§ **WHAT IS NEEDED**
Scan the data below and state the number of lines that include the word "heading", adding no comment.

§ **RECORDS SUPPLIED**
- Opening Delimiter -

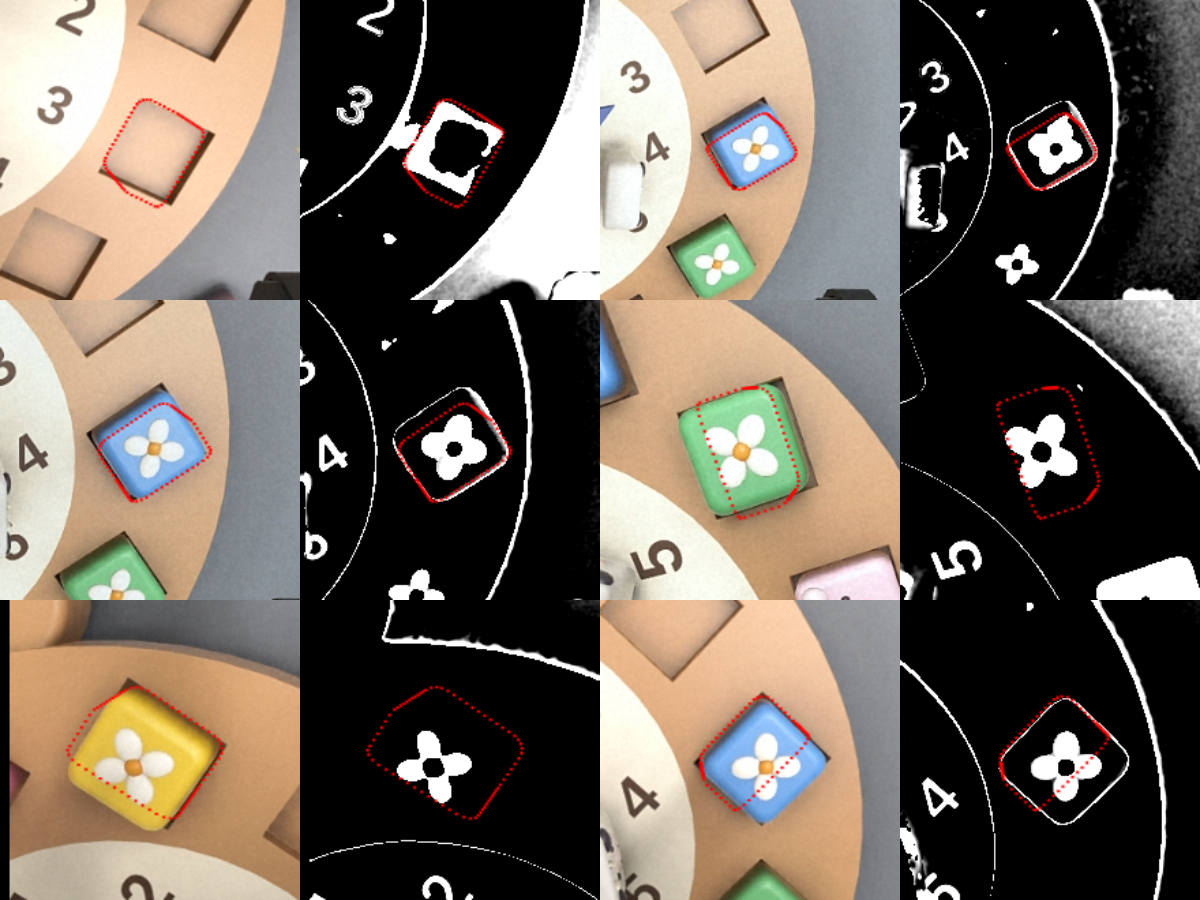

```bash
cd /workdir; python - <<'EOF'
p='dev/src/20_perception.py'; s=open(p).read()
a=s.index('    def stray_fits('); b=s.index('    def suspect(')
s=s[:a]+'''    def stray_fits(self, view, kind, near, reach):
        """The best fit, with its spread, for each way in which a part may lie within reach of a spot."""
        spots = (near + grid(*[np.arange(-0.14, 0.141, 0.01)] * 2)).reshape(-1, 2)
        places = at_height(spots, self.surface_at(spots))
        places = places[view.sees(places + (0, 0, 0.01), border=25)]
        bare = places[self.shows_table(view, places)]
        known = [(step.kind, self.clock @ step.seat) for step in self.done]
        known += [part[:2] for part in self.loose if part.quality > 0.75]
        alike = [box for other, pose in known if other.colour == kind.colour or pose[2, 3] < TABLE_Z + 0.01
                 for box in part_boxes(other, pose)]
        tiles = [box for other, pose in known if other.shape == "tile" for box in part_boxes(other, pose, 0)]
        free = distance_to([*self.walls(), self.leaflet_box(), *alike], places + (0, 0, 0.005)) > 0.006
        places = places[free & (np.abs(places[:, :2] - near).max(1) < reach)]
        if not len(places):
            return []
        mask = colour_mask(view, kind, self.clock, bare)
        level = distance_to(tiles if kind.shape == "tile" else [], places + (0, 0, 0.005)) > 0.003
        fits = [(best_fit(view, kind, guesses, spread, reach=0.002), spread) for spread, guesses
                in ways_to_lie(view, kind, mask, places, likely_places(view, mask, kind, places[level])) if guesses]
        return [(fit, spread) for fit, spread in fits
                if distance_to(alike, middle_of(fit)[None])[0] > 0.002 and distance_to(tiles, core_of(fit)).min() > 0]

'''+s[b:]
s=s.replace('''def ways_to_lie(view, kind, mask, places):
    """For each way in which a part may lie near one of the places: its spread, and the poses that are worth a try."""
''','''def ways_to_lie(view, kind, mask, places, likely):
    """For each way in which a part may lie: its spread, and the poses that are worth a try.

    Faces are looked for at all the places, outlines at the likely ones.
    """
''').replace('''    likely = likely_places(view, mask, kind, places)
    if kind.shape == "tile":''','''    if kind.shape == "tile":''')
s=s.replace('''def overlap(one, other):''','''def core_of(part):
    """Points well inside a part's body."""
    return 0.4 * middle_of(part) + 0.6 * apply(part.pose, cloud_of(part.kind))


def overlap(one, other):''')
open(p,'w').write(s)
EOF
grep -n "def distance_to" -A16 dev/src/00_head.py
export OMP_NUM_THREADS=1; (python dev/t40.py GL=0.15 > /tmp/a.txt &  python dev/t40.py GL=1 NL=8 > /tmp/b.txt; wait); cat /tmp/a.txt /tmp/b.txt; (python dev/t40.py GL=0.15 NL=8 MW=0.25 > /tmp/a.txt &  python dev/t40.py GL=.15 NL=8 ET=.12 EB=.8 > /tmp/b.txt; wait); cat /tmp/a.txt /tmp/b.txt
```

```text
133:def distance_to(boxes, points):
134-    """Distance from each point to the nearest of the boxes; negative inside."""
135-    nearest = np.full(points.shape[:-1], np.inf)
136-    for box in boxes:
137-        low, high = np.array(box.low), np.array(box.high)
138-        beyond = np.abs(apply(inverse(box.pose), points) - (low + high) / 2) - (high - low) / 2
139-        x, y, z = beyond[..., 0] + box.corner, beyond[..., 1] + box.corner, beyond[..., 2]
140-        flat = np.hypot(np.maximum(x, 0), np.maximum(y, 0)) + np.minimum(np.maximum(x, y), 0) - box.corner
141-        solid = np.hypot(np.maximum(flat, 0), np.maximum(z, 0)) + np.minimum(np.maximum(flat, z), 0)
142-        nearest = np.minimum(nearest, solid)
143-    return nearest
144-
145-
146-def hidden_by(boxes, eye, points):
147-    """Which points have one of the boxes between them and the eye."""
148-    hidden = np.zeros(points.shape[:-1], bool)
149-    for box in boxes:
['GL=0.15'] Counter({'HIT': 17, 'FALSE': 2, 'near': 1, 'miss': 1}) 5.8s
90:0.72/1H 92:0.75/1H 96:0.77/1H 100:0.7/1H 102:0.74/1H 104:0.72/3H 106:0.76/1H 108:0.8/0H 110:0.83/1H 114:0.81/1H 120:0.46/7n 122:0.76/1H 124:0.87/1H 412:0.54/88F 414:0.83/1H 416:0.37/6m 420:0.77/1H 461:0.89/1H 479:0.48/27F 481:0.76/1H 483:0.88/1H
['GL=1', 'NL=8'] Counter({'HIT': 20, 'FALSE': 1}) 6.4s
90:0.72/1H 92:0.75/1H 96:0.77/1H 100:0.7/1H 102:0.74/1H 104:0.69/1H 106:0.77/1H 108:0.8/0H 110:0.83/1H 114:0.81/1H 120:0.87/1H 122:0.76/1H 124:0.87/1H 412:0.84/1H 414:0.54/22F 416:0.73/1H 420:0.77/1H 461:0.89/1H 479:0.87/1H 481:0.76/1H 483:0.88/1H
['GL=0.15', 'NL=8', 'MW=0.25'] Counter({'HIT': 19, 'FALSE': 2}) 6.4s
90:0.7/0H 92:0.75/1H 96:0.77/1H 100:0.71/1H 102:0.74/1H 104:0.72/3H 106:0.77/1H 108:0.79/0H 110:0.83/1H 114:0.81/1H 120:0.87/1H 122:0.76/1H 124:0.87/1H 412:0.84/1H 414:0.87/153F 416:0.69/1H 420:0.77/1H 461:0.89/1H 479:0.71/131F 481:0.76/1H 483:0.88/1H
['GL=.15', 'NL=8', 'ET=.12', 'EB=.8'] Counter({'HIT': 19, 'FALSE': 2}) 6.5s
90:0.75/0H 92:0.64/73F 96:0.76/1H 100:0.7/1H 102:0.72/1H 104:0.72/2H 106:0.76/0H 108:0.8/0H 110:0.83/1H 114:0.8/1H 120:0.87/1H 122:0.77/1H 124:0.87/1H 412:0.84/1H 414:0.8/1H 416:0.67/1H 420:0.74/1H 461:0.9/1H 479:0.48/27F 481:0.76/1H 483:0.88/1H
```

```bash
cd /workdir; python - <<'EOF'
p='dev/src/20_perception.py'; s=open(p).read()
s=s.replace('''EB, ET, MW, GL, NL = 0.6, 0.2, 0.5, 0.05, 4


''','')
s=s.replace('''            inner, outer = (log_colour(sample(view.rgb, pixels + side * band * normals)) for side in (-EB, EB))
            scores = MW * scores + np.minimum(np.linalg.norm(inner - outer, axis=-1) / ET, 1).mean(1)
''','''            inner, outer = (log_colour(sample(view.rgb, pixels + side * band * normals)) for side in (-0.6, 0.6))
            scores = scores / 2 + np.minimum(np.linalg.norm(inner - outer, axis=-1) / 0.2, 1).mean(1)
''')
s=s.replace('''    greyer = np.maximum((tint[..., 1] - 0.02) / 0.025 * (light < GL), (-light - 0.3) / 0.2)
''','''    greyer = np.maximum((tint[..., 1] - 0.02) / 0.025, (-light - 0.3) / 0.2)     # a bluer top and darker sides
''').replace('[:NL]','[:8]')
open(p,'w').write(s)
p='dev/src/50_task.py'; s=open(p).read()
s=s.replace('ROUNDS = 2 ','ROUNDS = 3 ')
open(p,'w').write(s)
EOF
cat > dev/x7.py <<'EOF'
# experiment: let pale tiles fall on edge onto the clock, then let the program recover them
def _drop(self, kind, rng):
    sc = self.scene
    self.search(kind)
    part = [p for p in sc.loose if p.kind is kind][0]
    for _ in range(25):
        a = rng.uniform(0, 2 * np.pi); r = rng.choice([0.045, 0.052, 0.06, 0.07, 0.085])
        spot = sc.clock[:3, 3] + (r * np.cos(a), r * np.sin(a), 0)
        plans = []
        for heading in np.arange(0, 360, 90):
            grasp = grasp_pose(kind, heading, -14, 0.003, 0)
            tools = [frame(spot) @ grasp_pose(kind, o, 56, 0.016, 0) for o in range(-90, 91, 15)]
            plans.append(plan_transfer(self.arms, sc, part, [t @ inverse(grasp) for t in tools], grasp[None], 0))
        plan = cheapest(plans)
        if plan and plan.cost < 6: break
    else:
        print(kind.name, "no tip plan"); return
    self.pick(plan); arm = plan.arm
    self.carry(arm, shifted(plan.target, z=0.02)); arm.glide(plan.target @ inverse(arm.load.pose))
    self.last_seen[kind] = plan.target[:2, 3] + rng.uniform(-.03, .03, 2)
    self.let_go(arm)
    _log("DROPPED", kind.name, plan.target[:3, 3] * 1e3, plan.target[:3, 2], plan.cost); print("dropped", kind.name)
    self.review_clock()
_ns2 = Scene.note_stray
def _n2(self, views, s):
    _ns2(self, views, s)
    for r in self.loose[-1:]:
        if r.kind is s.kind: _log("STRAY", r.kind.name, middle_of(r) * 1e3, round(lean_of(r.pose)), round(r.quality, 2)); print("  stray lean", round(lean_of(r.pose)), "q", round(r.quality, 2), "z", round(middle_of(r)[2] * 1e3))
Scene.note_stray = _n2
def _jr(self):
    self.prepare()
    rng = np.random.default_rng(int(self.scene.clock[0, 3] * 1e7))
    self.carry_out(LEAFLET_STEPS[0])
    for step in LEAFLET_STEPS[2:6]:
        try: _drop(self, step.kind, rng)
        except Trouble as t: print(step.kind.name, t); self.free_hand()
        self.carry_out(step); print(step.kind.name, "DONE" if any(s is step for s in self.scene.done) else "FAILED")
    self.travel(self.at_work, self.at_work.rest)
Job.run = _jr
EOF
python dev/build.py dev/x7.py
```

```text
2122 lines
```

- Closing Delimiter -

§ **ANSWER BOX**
2